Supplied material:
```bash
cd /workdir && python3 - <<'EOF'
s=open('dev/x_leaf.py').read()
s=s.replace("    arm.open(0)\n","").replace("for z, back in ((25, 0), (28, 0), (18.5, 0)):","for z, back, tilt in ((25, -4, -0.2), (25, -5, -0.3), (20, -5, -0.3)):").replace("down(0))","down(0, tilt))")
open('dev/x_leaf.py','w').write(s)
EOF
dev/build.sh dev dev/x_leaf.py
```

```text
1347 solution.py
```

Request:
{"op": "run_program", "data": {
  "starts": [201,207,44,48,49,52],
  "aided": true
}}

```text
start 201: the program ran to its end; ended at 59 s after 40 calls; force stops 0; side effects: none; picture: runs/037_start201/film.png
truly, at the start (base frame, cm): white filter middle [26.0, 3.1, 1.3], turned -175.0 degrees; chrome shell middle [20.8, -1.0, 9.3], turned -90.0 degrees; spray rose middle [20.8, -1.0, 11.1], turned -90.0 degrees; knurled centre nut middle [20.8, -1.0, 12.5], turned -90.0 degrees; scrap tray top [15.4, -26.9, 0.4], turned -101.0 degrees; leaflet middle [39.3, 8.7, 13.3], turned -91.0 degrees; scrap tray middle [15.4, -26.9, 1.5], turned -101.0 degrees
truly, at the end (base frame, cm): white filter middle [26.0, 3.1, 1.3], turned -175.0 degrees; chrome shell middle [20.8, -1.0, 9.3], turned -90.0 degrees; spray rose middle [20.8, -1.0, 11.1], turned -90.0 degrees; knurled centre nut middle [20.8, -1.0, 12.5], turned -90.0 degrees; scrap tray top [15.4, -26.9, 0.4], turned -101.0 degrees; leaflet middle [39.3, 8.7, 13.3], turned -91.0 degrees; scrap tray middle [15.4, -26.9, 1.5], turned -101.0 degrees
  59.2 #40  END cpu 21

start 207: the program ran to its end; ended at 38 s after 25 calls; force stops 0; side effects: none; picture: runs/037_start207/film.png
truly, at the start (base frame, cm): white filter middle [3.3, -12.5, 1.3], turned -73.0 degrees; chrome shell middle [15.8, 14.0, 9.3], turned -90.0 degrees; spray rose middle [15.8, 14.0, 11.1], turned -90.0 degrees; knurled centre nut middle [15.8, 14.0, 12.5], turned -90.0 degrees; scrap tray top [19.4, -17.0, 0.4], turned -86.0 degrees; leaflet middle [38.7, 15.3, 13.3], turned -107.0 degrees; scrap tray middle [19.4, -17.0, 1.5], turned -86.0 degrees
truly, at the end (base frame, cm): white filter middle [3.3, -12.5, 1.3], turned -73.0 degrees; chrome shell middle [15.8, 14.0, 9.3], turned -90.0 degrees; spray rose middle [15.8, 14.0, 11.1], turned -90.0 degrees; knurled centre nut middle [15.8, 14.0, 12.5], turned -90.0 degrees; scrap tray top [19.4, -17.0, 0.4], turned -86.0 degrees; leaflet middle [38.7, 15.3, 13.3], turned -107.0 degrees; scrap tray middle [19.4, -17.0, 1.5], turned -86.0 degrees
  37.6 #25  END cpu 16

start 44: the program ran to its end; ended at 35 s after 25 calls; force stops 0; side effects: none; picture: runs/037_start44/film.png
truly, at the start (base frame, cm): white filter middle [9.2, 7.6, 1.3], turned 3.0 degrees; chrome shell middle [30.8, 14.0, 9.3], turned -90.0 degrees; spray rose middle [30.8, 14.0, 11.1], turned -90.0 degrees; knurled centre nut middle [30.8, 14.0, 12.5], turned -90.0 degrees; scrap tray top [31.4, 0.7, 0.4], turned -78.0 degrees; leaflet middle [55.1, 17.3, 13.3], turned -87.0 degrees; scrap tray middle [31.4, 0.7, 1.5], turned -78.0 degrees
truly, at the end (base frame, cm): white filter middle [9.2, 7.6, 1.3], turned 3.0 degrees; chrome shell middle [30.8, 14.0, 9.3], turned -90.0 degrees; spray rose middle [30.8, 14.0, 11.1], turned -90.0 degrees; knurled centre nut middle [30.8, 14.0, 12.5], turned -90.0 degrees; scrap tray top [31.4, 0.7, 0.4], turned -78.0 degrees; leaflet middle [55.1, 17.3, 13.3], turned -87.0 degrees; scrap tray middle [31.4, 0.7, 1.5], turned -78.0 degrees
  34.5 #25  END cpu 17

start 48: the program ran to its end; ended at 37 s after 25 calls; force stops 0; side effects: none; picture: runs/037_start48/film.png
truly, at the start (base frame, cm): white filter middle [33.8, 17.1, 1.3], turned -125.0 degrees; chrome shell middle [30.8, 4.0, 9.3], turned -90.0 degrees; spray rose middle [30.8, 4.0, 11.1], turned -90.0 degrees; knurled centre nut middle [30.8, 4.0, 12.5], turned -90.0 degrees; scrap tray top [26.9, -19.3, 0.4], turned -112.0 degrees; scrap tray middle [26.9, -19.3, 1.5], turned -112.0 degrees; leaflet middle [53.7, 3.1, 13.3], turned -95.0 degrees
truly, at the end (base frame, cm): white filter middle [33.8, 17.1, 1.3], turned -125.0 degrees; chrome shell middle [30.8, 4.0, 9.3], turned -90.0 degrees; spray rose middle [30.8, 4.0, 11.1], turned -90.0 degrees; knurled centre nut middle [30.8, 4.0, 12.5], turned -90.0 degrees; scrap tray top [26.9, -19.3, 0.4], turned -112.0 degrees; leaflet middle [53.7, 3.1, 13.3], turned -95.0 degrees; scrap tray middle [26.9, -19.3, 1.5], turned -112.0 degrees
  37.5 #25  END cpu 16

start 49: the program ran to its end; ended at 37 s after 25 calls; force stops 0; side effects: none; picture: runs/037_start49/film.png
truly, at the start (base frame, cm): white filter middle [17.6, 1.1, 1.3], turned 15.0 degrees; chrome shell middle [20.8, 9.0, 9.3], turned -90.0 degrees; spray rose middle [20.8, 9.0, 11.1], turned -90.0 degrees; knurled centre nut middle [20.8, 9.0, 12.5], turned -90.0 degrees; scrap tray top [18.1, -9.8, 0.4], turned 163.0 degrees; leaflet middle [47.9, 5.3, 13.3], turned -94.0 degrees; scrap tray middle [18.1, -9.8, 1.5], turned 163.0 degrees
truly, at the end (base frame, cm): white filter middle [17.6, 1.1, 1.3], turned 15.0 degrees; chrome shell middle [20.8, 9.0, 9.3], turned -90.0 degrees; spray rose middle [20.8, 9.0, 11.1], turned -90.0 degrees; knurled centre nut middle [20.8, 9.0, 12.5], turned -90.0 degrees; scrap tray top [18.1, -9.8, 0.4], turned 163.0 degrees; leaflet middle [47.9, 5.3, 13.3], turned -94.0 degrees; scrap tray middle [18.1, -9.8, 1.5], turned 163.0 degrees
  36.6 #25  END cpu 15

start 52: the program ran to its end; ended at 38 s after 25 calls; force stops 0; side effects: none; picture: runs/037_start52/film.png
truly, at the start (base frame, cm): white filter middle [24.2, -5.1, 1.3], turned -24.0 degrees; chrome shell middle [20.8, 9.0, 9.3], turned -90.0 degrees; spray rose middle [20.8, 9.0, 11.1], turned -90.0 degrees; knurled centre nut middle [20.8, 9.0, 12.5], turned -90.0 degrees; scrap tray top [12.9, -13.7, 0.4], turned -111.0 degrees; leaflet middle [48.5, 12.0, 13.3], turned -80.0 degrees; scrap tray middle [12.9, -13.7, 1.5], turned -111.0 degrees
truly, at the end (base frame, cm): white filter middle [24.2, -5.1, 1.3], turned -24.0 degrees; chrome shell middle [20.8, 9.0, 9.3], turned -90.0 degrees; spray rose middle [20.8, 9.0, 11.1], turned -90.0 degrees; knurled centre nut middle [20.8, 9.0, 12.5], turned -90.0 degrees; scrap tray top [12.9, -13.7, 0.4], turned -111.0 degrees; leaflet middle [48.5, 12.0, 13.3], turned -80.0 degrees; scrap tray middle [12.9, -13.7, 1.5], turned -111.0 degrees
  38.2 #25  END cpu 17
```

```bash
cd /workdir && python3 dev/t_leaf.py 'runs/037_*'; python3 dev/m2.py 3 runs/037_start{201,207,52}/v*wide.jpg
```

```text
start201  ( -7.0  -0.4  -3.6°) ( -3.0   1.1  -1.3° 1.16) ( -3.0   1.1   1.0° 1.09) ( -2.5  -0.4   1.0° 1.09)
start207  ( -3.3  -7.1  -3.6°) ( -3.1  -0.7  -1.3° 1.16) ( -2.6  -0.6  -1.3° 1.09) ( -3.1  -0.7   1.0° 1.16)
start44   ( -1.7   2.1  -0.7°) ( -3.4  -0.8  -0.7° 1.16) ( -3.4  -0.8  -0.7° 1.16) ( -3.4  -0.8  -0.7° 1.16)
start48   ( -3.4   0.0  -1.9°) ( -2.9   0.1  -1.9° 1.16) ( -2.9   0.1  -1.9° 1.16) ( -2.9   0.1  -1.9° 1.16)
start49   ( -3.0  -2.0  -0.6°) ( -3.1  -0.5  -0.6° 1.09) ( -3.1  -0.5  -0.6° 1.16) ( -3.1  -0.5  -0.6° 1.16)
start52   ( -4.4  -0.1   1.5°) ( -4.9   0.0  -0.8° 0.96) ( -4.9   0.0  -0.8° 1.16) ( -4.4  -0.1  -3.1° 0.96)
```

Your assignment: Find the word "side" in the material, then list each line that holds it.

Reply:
start 201: the program ran to its end; ended at 59 s after 40 calls; force stops 0; side effects: none; picture: runs/037_start201/film.png
start 207: the program ran to its end; ended at 38 s after 25 calls; force stops 0; side effects: none; picture: runs/037_start207/film.png
start 44: the program ran to its end; ended at 35 s after 25 calls; force stops 0; side effects: none; picture: runs/037_start44/film.png
start 48: the program ran to its end; ended at 37 s after 25 calls; force stops 0; side effects: none; picture: runs/037_start48/film.png
start 49: the program ran to its end; ended at 37 s after 25 calls; force stops 0; side effects: none; picture: runs/037_start49/film.png
start 52: the program ran to its end; ended at 38 s after 25 calls; force stops 0; side effects: none; picture: runs/037_start52/film.png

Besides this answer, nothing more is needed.